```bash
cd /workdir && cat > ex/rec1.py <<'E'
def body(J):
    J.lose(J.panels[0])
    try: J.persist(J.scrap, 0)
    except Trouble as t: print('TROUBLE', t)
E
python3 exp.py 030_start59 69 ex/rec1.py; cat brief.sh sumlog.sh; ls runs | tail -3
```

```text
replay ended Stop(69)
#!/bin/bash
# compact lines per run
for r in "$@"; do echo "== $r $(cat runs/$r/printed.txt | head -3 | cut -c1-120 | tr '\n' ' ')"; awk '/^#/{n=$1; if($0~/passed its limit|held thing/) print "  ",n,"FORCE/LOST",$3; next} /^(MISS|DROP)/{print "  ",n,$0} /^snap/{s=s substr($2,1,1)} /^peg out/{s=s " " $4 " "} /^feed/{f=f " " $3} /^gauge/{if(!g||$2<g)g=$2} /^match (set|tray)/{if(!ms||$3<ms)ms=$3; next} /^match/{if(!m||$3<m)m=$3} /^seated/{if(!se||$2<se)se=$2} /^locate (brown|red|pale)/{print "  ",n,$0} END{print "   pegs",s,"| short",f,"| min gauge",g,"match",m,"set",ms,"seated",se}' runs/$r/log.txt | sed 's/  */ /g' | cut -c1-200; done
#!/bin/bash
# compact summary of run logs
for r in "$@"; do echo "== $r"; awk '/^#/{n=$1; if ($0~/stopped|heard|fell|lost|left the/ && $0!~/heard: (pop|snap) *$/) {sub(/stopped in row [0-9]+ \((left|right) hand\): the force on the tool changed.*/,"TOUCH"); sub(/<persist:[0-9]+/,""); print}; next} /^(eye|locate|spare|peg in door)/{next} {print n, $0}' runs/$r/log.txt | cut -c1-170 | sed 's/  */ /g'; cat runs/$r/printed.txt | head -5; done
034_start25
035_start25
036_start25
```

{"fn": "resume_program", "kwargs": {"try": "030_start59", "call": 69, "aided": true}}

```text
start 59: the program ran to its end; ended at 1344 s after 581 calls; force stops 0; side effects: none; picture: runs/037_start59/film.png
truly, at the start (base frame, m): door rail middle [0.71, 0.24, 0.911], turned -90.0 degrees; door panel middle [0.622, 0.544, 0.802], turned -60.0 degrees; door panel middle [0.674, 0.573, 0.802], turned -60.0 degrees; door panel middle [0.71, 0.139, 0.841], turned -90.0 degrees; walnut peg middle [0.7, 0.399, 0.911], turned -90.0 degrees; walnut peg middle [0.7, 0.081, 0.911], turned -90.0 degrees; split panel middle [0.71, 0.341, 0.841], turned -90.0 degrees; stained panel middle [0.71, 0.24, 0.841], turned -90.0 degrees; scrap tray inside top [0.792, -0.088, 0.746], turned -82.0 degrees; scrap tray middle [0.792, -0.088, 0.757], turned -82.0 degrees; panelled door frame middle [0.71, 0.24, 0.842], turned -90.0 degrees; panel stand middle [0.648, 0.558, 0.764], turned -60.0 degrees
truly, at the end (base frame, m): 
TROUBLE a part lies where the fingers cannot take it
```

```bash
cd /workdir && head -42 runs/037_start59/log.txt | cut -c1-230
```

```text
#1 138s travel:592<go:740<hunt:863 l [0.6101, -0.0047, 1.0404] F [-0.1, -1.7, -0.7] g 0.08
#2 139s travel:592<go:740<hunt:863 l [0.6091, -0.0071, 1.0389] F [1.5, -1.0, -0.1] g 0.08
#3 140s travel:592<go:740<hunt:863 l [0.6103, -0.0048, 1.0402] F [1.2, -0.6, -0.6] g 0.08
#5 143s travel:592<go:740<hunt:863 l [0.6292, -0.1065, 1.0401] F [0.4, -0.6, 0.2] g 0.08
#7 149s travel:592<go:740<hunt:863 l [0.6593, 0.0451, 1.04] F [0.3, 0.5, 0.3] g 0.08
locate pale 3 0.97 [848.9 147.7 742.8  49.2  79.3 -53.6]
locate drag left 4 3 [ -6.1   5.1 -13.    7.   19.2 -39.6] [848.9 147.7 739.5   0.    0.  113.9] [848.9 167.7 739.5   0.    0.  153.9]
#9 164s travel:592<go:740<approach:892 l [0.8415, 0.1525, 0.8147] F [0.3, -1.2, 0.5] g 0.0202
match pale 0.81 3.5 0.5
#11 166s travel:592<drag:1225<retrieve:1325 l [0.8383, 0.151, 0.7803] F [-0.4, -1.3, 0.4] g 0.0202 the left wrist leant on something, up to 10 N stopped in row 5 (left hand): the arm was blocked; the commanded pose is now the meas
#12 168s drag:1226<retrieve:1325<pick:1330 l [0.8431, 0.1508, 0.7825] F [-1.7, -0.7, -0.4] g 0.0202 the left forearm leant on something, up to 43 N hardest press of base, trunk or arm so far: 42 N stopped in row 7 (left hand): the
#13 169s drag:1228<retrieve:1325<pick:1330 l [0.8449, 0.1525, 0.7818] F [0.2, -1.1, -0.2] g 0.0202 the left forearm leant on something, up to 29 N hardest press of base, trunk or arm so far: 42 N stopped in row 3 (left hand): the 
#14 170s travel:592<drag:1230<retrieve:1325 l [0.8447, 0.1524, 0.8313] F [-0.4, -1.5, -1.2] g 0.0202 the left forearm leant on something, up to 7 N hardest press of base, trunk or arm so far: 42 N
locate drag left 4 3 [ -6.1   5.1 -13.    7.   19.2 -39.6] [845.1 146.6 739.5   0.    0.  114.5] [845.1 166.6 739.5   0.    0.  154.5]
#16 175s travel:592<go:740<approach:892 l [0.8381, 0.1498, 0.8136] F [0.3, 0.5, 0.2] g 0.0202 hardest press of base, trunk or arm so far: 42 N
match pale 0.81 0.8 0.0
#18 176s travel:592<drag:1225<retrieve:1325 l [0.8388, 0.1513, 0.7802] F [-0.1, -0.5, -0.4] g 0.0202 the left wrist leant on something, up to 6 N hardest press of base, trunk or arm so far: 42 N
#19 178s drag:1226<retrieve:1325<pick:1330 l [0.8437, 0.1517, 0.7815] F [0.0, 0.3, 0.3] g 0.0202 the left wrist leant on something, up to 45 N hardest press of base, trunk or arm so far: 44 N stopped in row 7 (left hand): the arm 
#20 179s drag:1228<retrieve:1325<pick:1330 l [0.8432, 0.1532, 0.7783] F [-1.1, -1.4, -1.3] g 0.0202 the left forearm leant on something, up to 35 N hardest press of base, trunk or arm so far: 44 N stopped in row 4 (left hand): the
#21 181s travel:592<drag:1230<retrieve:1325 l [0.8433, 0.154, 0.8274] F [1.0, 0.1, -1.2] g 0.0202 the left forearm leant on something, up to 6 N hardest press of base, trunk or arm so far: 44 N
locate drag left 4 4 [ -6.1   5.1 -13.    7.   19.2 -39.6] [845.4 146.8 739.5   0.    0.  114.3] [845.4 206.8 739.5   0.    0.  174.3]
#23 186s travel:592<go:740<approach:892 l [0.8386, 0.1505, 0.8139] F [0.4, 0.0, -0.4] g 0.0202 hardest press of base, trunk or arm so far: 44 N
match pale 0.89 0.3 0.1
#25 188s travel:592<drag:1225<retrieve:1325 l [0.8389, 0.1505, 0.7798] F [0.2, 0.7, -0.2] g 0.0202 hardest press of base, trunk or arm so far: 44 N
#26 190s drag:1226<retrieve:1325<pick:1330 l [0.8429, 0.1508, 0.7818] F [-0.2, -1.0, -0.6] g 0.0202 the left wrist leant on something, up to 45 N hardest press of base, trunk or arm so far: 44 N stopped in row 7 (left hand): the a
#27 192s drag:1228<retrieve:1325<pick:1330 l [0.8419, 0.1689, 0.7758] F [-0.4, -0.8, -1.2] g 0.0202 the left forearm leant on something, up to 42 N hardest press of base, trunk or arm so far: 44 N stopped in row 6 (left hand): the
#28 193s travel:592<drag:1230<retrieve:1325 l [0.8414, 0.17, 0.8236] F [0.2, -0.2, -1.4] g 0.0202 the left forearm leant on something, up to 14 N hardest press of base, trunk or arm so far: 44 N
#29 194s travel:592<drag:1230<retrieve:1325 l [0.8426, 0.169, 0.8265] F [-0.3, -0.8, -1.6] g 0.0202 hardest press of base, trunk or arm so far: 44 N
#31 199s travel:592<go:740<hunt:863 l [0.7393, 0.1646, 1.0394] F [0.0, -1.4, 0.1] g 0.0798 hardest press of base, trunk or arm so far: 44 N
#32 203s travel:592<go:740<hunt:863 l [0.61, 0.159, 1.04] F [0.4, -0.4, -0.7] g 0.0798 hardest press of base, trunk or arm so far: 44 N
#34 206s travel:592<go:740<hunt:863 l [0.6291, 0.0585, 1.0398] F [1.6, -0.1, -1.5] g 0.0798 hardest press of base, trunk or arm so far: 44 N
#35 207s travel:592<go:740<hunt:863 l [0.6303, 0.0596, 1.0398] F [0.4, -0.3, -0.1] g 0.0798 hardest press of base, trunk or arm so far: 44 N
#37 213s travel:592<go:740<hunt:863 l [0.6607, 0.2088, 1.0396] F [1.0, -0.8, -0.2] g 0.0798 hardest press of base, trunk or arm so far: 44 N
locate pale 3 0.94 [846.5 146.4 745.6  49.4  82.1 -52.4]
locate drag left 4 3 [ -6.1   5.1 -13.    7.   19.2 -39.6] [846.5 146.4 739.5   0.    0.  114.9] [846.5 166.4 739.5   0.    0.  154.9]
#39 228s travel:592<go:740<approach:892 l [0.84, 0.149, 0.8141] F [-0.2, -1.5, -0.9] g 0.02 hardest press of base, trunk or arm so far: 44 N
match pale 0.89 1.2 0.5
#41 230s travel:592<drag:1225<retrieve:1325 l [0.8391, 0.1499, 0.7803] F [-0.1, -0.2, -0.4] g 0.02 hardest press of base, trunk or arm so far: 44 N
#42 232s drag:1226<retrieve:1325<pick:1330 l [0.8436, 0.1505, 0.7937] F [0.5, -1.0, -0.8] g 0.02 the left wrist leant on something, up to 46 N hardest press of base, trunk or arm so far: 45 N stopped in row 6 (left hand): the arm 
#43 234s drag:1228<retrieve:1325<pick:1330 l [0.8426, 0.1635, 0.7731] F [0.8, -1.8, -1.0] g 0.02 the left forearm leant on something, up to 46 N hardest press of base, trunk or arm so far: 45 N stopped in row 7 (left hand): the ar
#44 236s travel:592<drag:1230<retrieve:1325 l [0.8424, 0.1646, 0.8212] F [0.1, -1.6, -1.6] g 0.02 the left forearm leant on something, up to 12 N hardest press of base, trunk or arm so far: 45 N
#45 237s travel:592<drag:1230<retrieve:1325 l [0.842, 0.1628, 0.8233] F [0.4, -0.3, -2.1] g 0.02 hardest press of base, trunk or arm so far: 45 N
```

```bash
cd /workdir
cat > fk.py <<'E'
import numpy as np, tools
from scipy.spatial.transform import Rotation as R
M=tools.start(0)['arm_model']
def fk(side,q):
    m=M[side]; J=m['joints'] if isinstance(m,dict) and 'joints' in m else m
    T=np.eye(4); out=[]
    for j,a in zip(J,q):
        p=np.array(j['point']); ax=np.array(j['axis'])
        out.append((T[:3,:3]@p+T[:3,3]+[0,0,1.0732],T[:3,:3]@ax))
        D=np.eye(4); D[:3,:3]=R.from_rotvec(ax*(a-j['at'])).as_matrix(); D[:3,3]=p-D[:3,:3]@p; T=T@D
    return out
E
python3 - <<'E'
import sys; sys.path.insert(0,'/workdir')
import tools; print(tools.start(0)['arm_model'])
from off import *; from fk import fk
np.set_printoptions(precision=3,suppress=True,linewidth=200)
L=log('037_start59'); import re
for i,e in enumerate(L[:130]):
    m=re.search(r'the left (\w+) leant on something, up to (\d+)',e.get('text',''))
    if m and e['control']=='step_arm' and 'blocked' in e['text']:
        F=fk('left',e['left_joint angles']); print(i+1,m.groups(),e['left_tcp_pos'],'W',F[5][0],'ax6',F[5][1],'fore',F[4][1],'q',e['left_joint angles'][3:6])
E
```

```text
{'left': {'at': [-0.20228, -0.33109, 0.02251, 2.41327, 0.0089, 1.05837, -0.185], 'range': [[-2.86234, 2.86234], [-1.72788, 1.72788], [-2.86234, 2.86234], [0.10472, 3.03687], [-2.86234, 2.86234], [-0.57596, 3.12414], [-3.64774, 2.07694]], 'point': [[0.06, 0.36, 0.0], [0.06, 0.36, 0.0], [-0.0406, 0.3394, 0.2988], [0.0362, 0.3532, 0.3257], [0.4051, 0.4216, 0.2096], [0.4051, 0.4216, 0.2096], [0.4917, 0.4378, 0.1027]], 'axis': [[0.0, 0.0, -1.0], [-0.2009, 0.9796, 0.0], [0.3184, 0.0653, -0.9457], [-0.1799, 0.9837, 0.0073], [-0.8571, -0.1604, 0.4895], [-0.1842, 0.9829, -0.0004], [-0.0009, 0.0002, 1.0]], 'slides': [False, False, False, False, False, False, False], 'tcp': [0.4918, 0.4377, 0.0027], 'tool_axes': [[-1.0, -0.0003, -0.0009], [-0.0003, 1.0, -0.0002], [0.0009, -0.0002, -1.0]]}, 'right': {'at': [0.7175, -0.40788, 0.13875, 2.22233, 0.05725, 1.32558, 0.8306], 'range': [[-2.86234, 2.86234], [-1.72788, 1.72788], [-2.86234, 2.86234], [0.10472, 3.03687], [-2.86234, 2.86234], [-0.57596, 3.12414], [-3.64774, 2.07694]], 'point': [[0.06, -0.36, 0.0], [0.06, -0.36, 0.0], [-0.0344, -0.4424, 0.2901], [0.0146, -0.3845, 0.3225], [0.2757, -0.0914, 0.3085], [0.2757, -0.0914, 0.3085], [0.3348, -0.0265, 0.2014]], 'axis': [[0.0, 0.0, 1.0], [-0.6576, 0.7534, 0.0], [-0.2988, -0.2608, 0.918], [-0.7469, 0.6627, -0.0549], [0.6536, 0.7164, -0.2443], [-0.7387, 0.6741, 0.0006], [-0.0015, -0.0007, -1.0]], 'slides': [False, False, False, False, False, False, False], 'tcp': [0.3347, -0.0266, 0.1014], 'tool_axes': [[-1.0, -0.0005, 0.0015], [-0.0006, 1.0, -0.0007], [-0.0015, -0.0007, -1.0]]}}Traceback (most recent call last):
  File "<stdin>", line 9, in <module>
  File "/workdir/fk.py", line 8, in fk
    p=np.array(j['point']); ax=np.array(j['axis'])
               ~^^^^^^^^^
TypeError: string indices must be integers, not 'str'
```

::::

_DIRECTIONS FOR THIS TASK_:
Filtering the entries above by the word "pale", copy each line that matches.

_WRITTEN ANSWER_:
for r in "$@"; do echo "== $r $(cat runs/$r/printed.txt | head -3 | cut -c1-120 | tr '\n' ' ')"; awk '/^#/{n=$1; if($0~/passed its limit|held thing/) print "  ",n,"FORCE/LOST",$3; next} /^(MISS|DROP)/{print "  ",n,$0} /^snap/{s=s substr($2,1,1)} /^peg out/{s=s " " $4 " "} /^feed/{f=f " " $3} /^gauge/{if(!g||$2<g)g=$2} /^match (set|tray)/{if(!ms||$3<ms)ms=$3; next} /^match/{if(!m||$3<m)m=$3} /^seated/{if(!se||$2<se)se=$2} /^locate (brown|red|pale)/{print "  ",n,$0} END{print "   pegs",s,"| short",f,"| min gauge",g,"match",m,"set",ms,"seated",se}' runs/$r/log.txt | sed 's/  */ /g' | cut -c1-200; done
locate pale 3 0.97 [848.9 147.7 742.8  49.2  79.3 -53.6]
match pale 0.81 3.5 0.5
match pale 0.81 0.8 0.0
match pale 0.89 0.3 0.1
locate pale 3 0.94 [846.5 146.4 745.6  49.4  82.1 -52.4]
match pale 0.89 1.2 0.5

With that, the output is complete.